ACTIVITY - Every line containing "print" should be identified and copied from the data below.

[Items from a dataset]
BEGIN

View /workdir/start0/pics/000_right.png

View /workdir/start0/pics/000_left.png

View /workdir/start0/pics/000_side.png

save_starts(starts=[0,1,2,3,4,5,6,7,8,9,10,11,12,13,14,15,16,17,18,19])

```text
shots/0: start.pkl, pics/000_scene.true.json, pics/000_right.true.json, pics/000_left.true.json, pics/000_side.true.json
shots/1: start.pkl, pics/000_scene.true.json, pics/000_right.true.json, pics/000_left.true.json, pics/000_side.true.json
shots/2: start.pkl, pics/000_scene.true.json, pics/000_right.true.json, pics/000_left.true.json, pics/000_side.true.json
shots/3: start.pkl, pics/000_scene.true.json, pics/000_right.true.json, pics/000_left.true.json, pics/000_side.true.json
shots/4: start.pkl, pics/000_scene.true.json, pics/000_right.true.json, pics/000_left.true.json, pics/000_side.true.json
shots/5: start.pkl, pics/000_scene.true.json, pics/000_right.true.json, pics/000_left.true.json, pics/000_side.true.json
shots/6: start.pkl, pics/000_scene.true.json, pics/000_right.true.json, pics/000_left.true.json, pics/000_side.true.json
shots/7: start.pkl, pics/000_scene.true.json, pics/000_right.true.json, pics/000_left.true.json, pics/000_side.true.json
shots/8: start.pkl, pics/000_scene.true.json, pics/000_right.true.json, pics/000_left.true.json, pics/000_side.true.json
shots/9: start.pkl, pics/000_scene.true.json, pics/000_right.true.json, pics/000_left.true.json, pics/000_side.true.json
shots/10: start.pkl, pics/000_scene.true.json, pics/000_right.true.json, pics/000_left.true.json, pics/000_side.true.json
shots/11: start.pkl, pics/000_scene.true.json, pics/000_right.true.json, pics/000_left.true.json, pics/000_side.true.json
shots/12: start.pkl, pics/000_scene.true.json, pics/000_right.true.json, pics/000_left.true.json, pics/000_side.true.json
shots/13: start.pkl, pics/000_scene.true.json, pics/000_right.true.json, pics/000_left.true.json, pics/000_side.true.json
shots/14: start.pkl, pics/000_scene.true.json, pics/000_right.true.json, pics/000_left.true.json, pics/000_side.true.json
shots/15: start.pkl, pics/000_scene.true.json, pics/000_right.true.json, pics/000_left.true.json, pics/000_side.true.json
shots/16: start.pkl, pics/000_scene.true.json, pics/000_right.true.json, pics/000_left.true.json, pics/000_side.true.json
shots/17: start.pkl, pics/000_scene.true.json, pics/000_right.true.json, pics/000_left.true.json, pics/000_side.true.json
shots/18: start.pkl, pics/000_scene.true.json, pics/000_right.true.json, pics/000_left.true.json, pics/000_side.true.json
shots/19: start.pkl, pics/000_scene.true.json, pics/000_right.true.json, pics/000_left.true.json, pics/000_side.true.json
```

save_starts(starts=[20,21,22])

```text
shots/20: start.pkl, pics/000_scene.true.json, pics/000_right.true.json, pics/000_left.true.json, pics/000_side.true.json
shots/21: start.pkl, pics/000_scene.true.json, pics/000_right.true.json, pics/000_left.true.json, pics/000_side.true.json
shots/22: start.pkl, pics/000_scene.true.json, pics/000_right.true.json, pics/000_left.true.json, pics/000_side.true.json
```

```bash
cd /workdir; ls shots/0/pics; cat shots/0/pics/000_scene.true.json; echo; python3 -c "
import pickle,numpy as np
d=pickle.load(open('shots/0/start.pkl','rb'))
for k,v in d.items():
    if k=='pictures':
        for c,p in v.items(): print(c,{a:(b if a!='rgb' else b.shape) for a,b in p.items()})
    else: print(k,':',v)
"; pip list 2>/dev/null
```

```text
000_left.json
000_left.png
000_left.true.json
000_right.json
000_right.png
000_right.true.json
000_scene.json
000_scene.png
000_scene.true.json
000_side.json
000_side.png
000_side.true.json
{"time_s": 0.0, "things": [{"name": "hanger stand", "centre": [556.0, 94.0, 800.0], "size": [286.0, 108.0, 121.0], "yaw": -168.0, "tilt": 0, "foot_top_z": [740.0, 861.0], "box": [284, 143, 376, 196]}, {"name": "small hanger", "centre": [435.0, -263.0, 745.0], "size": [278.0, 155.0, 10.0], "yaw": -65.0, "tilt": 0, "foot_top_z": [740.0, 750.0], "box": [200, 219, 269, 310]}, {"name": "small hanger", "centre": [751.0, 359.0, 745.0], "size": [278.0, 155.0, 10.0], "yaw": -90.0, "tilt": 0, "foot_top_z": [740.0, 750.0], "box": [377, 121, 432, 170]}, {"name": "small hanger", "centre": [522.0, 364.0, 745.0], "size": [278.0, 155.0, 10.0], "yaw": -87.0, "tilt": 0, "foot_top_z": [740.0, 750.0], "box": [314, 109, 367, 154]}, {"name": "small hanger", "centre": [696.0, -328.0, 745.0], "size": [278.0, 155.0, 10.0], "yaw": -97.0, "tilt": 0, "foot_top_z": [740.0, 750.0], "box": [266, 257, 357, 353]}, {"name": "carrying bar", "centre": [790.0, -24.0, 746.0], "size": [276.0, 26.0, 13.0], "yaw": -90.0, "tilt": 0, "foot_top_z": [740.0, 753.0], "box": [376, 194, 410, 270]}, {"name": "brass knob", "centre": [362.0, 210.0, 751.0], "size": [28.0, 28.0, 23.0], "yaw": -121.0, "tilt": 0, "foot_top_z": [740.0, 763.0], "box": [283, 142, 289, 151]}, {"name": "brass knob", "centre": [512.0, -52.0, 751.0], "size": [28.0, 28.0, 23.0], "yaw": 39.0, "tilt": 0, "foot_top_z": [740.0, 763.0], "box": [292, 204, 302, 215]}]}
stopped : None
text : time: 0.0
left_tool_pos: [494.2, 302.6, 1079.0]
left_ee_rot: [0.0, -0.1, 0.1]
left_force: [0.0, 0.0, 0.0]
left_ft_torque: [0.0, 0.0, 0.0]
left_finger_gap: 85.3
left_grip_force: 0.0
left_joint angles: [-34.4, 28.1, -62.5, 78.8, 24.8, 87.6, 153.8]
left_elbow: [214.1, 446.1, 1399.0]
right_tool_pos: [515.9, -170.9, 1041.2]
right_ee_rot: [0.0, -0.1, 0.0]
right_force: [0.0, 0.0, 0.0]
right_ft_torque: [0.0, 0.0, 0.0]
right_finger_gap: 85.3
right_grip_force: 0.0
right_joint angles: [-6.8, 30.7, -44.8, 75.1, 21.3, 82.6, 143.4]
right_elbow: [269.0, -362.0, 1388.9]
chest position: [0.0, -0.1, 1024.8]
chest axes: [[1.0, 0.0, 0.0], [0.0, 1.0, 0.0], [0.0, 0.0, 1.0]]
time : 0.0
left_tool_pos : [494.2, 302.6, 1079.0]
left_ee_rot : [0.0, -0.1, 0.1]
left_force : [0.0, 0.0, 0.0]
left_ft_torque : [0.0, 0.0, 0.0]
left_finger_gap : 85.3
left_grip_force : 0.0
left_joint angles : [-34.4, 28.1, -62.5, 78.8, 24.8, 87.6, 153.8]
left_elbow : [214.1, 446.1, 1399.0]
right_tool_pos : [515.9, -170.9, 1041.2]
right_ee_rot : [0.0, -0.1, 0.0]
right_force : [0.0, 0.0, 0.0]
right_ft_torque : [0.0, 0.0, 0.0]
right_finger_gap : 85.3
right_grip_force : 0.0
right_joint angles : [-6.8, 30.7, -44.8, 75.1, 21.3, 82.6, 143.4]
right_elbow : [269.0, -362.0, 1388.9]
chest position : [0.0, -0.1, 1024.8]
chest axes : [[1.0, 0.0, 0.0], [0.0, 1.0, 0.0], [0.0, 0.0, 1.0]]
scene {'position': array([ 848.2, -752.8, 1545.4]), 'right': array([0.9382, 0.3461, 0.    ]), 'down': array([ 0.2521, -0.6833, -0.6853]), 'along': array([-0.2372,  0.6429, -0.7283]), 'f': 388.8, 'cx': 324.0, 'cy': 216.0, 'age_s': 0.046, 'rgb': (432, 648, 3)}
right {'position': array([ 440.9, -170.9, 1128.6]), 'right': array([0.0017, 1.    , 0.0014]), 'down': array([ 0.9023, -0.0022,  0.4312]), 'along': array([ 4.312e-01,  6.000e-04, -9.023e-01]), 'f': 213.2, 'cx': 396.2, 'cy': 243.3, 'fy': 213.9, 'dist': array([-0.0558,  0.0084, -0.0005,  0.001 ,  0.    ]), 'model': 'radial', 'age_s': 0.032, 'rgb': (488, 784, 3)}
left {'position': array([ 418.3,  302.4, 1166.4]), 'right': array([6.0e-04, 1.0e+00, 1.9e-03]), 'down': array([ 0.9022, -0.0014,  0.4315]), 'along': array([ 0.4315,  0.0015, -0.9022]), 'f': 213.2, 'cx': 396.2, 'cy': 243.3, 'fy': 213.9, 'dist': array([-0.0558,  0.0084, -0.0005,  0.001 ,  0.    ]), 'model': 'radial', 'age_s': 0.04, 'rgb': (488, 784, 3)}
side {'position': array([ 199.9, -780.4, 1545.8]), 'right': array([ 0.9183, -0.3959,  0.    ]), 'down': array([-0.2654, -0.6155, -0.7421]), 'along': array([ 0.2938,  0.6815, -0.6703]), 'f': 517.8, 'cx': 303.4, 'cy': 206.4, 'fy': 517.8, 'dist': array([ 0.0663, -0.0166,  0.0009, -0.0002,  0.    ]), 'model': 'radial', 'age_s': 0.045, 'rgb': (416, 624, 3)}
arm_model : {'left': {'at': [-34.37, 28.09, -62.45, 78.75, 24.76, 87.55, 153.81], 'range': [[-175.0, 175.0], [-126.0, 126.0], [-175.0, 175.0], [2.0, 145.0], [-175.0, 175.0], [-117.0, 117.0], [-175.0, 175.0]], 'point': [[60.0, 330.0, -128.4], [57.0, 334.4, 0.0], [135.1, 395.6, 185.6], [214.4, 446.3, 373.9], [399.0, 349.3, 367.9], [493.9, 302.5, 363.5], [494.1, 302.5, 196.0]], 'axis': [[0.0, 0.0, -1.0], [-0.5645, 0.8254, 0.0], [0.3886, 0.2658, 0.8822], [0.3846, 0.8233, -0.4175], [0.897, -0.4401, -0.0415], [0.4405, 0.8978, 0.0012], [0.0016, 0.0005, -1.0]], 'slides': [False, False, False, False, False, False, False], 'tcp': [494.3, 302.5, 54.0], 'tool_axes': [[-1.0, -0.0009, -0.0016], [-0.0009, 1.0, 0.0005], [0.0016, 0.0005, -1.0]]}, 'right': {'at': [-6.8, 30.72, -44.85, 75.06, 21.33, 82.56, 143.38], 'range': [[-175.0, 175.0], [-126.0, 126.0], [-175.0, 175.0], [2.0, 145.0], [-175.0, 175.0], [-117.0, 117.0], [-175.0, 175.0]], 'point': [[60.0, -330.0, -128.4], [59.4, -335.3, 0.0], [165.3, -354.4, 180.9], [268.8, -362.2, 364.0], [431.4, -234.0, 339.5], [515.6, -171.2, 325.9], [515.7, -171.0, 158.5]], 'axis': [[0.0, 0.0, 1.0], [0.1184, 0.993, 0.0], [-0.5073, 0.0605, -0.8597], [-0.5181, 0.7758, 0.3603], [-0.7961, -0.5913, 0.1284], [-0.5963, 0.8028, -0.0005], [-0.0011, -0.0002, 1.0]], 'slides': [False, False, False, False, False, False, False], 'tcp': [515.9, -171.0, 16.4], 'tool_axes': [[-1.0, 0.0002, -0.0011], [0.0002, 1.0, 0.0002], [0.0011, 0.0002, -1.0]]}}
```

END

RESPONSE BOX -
        for c,p in v.items(): print(c,{a:(b if a!='rgb' else b.shape) for a,b in p.items()})
    else: print(k,':',v)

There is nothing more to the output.